Le document de réflexion dresse en premier lieu un portrait de la plupart des incitatifs répertoriés au Québec. Ces incitatifs, qui sont répertoriés selon un niveau de risque élevé, moyen ou faible de conflits d’intérêts, sont principalement liés à la rémunération.

 

L’AMF considère par exemple que le système des bonifications pourrait mener à de mauvaises pratiques commerciales et représente donc un risque élevé de conflits d’intérêts. « La bonification est directement liée à un volume de primes et à un seuil de performance. L’atteinte d’un seuil de performance exerce une pression sur les représentants et les intermédiaires », affirme l’AMF.

 

Les bonifications s’ajoutent à la rémunération de base par voie de commissions auxquelles le représentant et l’intermédiaire peuvent avoir droit sous certaines conditions.
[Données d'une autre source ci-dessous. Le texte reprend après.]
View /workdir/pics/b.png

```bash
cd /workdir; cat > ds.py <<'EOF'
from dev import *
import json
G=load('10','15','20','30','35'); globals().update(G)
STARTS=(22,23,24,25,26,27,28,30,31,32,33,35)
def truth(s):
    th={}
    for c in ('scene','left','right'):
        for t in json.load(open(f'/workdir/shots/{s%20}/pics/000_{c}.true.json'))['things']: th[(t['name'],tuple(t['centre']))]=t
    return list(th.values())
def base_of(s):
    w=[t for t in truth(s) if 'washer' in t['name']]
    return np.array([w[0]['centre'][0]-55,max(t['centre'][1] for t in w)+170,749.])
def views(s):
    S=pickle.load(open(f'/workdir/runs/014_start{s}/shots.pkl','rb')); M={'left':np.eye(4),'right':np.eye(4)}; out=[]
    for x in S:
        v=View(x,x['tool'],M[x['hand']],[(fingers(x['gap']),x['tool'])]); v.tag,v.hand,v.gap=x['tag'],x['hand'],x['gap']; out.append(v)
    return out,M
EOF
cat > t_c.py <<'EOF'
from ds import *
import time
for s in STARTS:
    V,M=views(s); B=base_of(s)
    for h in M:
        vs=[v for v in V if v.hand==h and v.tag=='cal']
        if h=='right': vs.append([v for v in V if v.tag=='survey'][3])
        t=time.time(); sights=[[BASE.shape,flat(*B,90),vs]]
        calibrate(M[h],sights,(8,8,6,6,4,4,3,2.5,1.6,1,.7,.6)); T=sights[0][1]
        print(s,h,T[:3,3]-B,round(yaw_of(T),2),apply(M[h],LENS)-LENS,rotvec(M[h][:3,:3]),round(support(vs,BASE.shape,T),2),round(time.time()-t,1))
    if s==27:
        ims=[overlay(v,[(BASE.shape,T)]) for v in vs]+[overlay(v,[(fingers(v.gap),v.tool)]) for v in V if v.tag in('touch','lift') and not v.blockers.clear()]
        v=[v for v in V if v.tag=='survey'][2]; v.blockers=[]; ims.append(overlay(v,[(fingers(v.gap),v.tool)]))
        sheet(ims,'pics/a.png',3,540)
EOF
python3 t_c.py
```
Or, certains types de bonifications s’apparentent plus à une exigence de l’assureur en matière d’atteinte de volume pour une année donnée, comme la commission de croissance par exemple. Dans tous les cas, plus la performance de l’intermédiaire est bonne, plus la bonification augmente et devient intéressante, constate l’AMF.

 

Ainsi, les programmes de participation aux bénéfices (commission de contingence) sont souvent très exigeants en termes de cibles à atteindre et peuvent influencer un intermédiaire quant au choix de produits ou de l’assureur à proposer à un client. Cette bonification peut représenter des montants importants.

 

Les commissions, qui sont un mode de rémunération très répandu dans l’industrie de l’assurance, représentent un risque moyen de conflits d’intérêts, estime l’AMF. « Le versement des commissions est, par contre, calculé uniquement à partir du volume de vente, soit les primes. Par ailleurs, un produit pour lequel l’assureur offre un taux de commission plus élevé pourrait amener l’intermédiaire ou le représentant à favoriser la vente de ce produit sans que celui-ci soit le meilleur produit pour répondre aux besoins du client », estime l’organisme.

 

La rémunération sous forme de salaire a été considérée à risque faible, car elle est habituellement fixe. Elle ne tient pas compte du volume de vente ou du niveau de performance et elle n’est pas orientée vers la vente d’un produit en particulier, explique l’AMF.

 

D’autres types d’incitatifs, comme les concours de ventes, représentent un risque élevé de conflits d’intérêts. Ce type d’incitatifs est généralement relié à la vente d’un produit particulier, à une catégorie de produits ou à la performance du représentant. Ainsi, plus le représentant effectue de ventes d’un produit, plus il a de chances de participer au concours. « Pour se qualifier à un congrès, à un voyage ou pour gagner des prix, un représentant pourrait être tenté de concentrer sa production à un seul endroit », souligne l’AMF.

 

L’appartenance à des clubs sélects, l’attribution d’un titre, comme directeur des ventes par exemple, l’accès à une plate-forme informatique ou à des logiciels ainsi que le référencement de clientèle sont des exemples d’autres avantages qui peuvent inciter les intermédiaires à augmenter leur chiffre d’affaires afin d’obtenir l’avantage qui en découle. Dans le cas de l’attribution d’un titre, le client pourrait être porté à croire que ce titre a été attribué au représentant en raison de sa compétence, selon l’AMF qui juge que ces avantages représentent aussi un risque élevé de conflits d’intérêts.

 

La publication du document de réflexion est une autre étape d’un processus entamé par l’AMF en 2013, lors de la mise en œuvre de la Ligne directrice sur les saines pratiques commerciales. L’organisme avait aussi fait parvenir un questionnaire d’autoévaluation à 219 assureurs en mai 2014 et a rendu public, en juillet 2015, un rapport présentant les résultats de cet exercice.

 

Les intervenants du secteur de l’assurance sont maintenant invités à soumettre d’ici le 15 octobre 2017 leurs commentaires et observations concernant les questionnements soulevés par l’AMF dans ce nouveau document de réflexion.